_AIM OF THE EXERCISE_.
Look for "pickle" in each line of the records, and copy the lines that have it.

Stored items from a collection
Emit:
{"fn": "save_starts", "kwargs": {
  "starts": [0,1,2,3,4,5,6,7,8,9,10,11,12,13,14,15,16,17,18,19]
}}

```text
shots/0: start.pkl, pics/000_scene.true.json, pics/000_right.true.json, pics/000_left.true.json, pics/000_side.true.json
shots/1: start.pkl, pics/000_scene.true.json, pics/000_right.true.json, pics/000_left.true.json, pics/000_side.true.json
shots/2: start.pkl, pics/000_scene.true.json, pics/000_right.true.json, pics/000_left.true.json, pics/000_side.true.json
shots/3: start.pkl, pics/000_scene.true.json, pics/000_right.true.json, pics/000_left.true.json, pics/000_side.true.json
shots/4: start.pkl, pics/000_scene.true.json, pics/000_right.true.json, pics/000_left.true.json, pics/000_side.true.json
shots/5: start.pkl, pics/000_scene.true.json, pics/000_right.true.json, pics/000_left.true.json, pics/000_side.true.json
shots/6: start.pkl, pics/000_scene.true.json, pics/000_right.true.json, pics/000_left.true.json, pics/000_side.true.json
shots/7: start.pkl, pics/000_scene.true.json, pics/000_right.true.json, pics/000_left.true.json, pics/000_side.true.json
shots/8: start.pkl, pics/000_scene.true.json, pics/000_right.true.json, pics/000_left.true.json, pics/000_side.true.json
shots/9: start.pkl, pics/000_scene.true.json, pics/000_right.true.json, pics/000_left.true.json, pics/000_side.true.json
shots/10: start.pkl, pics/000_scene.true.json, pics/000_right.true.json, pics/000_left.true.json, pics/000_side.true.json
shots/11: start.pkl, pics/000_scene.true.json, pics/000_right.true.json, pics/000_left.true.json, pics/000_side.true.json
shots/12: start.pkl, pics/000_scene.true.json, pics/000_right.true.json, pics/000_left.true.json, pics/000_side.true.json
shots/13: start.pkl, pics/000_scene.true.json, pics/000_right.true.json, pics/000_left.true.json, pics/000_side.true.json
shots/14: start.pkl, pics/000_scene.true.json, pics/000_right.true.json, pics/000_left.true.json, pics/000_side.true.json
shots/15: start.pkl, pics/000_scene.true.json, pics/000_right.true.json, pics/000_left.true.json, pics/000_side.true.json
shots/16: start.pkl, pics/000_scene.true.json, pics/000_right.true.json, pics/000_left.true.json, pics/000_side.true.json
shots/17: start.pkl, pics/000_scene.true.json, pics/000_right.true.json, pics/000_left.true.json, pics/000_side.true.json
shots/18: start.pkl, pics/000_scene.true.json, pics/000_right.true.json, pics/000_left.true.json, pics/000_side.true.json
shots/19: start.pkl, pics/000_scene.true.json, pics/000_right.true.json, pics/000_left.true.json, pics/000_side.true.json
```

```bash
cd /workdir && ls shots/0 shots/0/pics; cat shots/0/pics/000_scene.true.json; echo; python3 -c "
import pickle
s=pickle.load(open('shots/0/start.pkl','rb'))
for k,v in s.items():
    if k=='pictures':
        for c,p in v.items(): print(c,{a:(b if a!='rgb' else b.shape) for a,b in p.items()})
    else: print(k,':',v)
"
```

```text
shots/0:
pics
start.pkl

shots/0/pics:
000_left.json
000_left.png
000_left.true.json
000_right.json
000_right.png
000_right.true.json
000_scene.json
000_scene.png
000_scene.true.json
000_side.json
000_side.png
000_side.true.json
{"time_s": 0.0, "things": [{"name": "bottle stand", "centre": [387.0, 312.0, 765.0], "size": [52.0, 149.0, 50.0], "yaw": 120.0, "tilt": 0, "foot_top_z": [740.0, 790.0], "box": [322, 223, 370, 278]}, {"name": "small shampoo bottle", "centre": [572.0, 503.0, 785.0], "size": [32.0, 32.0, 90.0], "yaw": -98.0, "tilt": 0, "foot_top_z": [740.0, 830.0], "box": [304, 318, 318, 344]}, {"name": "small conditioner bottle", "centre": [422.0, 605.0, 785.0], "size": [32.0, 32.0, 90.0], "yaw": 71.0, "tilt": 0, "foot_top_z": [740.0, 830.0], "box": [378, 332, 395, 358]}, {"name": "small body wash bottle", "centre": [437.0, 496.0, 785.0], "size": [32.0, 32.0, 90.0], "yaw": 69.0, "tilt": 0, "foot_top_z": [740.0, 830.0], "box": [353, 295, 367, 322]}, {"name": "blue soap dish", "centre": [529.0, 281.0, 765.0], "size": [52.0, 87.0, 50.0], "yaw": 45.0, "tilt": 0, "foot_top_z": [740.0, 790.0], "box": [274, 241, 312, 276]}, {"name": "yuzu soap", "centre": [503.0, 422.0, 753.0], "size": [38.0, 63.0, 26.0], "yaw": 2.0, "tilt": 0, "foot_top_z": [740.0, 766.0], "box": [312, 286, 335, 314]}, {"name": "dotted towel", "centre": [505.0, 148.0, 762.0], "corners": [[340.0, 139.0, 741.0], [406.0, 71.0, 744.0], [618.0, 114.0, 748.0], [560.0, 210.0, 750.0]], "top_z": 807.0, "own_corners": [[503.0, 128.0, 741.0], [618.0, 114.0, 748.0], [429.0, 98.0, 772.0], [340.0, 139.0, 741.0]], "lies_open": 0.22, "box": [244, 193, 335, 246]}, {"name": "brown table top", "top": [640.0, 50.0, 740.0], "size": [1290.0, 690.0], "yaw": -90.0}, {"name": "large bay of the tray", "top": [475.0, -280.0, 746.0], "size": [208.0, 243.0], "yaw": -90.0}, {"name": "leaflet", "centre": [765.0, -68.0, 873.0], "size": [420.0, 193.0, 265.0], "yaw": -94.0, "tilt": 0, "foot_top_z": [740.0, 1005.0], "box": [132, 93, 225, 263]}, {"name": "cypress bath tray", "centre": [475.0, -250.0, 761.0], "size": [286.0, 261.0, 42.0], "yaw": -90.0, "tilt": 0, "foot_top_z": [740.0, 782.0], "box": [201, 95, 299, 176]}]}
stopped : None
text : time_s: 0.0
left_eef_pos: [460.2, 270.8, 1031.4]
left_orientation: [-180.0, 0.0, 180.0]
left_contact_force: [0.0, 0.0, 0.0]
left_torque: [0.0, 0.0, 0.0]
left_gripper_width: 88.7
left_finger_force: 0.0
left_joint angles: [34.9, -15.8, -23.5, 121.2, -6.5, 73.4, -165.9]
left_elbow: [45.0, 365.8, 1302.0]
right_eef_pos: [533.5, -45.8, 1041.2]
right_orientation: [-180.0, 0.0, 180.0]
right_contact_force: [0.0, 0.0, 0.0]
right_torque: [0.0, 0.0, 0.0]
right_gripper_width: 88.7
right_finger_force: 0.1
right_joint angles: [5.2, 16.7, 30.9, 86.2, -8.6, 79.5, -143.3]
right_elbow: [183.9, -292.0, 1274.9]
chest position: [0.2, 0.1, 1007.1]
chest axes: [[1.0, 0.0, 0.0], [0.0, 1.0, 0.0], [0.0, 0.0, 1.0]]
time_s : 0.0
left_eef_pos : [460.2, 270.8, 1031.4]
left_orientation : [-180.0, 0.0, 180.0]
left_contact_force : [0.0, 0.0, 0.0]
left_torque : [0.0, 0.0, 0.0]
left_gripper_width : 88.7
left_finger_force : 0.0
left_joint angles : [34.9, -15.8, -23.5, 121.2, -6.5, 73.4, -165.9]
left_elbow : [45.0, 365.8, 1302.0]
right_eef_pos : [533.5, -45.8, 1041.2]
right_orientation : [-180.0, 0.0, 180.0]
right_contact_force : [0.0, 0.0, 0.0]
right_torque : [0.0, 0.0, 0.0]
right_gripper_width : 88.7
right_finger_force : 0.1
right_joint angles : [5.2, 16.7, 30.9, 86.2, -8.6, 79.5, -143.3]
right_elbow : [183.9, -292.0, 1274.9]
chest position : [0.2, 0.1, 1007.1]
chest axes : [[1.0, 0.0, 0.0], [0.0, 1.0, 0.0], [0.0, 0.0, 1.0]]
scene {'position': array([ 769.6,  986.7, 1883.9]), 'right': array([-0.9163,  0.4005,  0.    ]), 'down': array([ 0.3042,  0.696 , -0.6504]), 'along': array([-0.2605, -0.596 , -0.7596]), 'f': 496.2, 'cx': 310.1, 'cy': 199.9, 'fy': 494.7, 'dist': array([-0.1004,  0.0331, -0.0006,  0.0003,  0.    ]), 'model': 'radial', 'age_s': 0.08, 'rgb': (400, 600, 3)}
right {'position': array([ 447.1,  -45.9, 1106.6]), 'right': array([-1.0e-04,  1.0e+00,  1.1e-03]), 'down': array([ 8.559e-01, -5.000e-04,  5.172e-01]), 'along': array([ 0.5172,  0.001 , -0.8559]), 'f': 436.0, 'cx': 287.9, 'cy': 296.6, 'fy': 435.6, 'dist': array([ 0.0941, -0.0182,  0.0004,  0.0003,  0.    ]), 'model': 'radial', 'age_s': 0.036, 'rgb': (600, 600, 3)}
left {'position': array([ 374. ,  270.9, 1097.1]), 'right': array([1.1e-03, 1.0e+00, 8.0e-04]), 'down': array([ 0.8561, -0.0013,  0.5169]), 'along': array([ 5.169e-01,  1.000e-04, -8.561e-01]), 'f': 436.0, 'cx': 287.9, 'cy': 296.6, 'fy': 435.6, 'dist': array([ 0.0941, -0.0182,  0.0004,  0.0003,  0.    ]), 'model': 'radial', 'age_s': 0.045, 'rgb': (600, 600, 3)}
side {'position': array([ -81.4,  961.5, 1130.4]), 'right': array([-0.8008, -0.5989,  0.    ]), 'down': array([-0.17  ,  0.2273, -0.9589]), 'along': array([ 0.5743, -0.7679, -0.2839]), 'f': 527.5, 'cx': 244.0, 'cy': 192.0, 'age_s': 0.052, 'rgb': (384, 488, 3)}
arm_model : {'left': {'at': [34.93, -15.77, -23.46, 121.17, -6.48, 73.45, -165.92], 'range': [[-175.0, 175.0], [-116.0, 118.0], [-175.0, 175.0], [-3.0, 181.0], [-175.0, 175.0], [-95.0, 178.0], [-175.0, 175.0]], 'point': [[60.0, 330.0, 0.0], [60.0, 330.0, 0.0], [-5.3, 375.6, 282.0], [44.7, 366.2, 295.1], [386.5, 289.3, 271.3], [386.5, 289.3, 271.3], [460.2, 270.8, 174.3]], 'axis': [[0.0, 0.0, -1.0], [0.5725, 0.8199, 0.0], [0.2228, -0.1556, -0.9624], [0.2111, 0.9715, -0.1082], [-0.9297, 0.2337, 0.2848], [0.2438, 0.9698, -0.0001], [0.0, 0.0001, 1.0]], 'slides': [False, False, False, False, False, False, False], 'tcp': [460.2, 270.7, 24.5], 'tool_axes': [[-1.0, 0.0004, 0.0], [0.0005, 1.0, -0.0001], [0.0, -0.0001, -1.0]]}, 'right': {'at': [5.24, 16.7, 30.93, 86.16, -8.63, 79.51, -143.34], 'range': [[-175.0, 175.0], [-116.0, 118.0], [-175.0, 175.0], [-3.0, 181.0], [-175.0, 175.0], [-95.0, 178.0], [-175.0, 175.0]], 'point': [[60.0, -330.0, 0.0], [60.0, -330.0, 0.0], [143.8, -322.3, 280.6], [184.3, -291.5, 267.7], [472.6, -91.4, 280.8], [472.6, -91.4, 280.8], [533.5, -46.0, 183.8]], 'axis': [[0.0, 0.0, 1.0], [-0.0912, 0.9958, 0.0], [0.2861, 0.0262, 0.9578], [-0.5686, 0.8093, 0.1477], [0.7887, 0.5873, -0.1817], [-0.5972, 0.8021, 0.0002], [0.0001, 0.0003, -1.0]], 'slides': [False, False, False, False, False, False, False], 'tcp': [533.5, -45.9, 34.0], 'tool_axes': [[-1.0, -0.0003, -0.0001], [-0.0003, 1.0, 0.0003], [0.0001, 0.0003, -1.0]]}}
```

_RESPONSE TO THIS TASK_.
import pickle
s=pickle.load(open('shots/0/start.pkl','rb'))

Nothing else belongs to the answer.